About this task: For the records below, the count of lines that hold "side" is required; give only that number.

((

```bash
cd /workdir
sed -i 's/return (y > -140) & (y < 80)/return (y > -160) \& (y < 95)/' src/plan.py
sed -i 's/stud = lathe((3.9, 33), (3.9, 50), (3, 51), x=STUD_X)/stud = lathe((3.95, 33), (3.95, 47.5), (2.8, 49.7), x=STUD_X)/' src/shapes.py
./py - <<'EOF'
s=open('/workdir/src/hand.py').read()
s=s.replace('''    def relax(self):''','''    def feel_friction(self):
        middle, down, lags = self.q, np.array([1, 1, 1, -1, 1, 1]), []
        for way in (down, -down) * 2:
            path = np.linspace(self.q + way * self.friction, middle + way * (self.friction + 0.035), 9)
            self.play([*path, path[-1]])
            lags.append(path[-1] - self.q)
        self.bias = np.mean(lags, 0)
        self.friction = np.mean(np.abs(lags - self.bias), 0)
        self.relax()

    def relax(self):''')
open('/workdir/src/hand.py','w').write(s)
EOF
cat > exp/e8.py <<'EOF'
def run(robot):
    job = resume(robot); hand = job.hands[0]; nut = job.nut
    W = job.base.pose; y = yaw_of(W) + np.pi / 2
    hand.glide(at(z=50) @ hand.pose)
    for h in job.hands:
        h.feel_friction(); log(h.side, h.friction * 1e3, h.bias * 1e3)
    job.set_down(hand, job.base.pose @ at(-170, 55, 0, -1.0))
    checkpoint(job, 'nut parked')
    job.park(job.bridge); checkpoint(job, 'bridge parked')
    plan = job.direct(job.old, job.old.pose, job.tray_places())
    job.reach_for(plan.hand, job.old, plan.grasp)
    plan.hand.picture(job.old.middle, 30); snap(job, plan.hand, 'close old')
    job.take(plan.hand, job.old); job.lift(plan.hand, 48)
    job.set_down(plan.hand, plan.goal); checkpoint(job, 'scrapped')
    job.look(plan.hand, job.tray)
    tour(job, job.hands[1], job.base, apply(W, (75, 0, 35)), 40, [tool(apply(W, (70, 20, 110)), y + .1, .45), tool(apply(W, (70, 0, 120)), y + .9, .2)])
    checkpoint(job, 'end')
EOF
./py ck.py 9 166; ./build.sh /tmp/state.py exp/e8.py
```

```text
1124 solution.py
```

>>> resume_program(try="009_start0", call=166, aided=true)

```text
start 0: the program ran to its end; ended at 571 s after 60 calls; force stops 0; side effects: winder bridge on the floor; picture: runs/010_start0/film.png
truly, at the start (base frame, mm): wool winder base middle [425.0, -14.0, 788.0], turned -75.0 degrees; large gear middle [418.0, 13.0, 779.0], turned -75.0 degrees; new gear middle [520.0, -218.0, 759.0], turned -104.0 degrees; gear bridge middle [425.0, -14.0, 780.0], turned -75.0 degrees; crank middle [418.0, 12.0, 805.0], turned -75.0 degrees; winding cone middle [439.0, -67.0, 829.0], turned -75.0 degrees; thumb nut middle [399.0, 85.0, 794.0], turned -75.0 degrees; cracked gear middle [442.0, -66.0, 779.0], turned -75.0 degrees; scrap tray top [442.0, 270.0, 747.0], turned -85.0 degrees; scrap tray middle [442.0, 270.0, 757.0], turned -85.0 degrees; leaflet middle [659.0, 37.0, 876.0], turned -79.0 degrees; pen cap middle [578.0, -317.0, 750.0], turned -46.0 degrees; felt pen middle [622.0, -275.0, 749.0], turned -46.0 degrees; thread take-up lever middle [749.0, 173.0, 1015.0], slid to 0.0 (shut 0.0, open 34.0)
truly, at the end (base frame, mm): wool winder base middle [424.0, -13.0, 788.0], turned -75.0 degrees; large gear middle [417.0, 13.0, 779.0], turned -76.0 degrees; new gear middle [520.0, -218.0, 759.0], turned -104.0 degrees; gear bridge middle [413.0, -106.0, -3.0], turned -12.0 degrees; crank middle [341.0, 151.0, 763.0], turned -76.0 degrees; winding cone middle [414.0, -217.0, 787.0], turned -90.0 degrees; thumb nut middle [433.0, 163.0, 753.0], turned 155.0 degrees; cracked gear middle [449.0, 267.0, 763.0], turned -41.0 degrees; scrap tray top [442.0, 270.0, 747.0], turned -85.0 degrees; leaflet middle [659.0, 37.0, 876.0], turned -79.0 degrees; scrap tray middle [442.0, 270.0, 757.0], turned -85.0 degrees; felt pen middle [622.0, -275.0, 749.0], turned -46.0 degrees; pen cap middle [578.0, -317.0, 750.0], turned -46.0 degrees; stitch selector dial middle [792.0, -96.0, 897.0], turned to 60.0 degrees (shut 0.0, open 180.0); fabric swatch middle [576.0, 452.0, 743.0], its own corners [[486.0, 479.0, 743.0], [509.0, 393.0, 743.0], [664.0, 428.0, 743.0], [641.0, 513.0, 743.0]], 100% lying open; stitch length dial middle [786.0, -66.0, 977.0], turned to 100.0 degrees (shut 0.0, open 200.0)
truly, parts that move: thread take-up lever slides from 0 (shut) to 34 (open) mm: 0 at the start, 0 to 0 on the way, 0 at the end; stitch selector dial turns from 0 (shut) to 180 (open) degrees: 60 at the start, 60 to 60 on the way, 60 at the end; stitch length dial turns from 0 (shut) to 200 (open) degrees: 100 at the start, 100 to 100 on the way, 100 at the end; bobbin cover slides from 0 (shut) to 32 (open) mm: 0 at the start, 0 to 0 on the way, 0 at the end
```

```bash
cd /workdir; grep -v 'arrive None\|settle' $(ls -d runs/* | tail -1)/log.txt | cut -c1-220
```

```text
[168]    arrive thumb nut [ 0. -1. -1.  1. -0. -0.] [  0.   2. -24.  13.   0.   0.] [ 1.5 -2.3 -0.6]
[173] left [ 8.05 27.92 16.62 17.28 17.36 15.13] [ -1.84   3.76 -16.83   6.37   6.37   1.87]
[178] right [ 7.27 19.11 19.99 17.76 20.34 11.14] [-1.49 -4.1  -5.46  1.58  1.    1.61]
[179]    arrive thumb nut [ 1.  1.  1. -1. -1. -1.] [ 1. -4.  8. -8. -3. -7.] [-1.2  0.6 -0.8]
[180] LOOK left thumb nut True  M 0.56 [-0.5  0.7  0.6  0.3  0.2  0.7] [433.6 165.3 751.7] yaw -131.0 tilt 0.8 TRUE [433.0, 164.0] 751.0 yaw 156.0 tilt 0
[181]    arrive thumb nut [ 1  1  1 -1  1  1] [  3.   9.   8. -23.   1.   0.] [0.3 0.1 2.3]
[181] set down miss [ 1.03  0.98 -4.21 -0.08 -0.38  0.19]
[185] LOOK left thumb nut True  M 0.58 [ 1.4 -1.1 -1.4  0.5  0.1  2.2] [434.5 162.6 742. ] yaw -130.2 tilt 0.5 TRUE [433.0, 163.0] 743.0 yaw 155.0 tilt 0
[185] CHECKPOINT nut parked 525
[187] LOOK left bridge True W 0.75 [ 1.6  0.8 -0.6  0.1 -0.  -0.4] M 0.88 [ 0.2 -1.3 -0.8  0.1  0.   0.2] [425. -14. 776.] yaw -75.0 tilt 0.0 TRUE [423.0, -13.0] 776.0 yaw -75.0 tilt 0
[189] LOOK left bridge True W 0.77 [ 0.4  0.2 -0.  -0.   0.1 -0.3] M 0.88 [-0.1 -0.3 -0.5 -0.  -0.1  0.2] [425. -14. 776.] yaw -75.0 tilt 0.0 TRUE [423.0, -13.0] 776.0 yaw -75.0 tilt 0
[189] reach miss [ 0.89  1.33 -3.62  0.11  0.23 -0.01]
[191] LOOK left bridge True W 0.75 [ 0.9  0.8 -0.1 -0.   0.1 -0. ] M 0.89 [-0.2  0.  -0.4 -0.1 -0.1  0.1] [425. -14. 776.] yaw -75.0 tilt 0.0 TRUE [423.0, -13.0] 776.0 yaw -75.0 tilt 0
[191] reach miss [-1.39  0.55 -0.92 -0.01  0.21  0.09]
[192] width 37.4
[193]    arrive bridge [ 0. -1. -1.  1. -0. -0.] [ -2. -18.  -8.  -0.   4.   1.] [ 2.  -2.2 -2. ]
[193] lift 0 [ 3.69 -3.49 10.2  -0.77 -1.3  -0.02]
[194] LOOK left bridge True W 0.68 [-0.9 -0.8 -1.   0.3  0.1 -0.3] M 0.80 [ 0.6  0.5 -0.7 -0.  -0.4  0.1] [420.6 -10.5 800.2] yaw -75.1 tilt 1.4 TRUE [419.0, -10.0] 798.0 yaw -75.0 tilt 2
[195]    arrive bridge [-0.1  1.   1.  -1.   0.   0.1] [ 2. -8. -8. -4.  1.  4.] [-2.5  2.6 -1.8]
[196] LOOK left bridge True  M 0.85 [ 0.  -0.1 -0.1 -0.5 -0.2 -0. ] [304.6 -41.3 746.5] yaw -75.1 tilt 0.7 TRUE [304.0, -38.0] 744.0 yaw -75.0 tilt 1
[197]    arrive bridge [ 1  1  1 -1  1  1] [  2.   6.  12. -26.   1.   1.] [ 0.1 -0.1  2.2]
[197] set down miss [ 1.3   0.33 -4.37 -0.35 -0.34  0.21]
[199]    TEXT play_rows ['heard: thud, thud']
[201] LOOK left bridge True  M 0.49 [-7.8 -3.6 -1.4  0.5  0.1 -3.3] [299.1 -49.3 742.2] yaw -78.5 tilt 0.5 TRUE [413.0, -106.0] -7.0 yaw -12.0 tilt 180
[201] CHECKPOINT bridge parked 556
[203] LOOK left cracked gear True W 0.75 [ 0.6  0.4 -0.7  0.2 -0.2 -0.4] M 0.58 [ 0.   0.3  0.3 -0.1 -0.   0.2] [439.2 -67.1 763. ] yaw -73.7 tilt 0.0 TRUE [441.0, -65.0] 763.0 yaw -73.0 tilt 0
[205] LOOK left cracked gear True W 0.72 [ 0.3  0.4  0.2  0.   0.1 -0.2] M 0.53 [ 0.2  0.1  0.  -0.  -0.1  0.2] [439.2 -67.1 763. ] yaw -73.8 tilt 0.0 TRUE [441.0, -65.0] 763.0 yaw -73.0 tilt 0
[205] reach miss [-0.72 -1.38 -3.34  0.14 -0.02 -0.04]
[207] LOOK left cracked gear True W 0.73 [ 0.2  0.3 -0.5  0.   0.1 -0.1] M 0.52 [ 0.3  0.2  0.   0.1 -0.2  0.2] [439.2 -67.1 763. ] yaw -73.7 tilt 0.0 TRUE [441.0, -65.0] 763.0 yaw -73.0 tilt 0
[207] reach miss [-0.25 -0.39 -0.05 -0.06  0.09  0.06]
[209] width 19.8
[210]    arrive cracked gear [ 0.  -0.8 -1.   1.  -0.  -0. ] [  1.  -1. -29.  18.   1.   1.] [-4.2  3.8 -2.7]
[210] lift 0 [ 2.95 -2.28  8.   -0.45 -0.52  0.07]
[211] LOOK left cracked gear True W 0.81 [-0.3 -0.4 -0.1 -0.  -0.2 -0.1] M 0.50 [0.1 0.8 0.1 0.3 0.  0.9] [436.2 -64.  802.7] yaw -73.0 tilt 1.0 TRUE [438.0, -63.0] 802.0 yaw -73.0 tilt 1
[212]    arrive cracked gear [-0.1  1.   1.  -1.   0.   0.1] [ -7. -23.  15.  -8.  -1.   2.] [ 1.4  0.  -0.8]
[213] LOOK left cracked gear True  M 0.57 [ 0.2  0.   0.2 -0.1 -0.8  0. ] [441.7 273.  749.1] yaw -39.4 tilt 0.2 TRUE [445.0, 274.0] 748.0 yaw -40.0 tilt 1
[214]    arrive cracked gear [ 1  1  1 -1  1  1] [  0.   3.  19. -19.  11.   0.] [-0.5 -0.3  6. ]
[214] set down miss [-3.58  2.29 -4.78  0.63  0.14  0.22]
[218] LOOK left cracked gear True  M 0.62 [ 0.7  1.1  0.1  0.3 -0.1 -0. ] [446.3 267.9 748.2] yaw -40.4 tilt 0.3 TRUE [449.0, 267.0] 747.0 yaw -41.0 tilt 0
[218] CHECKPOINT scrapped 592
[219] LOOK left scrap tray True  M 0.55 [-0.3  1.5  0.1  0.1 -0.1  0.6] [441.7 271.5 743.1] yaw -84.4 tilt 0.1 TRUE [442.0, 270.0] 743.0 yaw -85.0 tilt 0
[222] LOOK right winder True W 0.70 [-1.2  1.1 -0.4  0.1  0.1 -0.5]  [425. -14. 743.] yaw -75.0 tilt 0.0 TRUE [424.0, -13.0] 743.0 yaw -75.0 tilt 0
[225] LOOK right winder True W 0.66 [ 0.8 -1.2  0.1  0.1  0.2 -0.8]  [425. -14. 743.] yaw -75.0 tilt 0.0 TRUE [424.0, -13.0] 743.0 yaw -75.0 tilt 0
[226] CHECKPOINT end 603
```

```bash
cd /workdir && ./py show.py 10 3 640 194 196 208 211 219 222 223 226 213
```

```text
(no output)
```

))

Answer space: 2